И вот тут, призывает автор читателей, давайте понимать, ребята: эксплуатация оставляет в живых участников отношений (эксплуатируемый – живой), а вот геноциды в живых не оставляют.
У того, кто жив – есть ещё надежда. У тех народов, которые в могиле – никаких надежд ни на какое будущее уже нет…
***
Источник.
.
Значит, или мрак анархии, когда все всех убивают, или всех будет мочить государство? И так – и так каюк. Пичаль…
Примитивненько выходит.
А как же мы сейчас живём? всеобщего анархического мочилова нет, но и убийственной диктатуры нет. Слава Путину, нашедшему золотую середину!

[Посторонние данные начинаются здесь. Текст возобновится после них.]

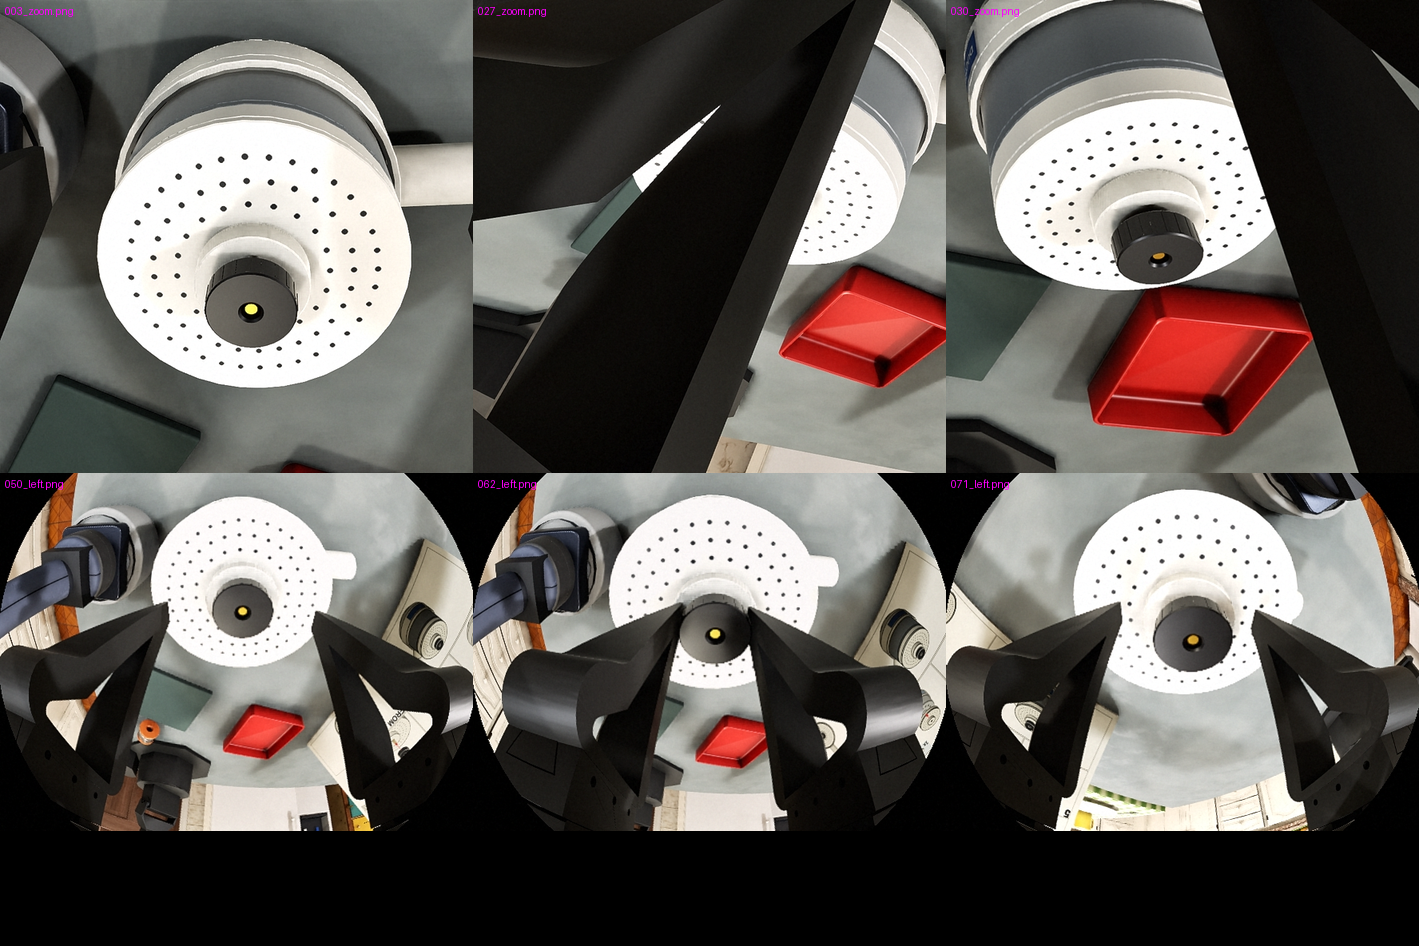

Что будем делать со скрытым геноцидом русского народа? Он продолжается под руководством наших либералов, которые сегодня успешно противодействуют повышению рождаемости.
В полном соответствии с законом духовно-демографической детерминации А. Гундарова либералы (знают, что делают!)
продолжают нагнетать антинравственную атмосферу.
Семь лет назад в России на государственном уровне утвердили гомосексуализм и транссексуализм как медицинскую норму. Сегодня, с принятием МКБ-11, медицинской нормой утвердили педофилию.
На протесты врачей либеральной власти пока глубоко наплевать.
Так что, безопасность необходимо обеспечивать не только от внешнего врага, но и от внутреннего.
А безопасность эту обеспечит нормальный, здоровый национализм.
Существенна ли разница между государством и корпорацией? И распоспостраняюстя ли те же правила на корпорацию? Или опять подмена понятий?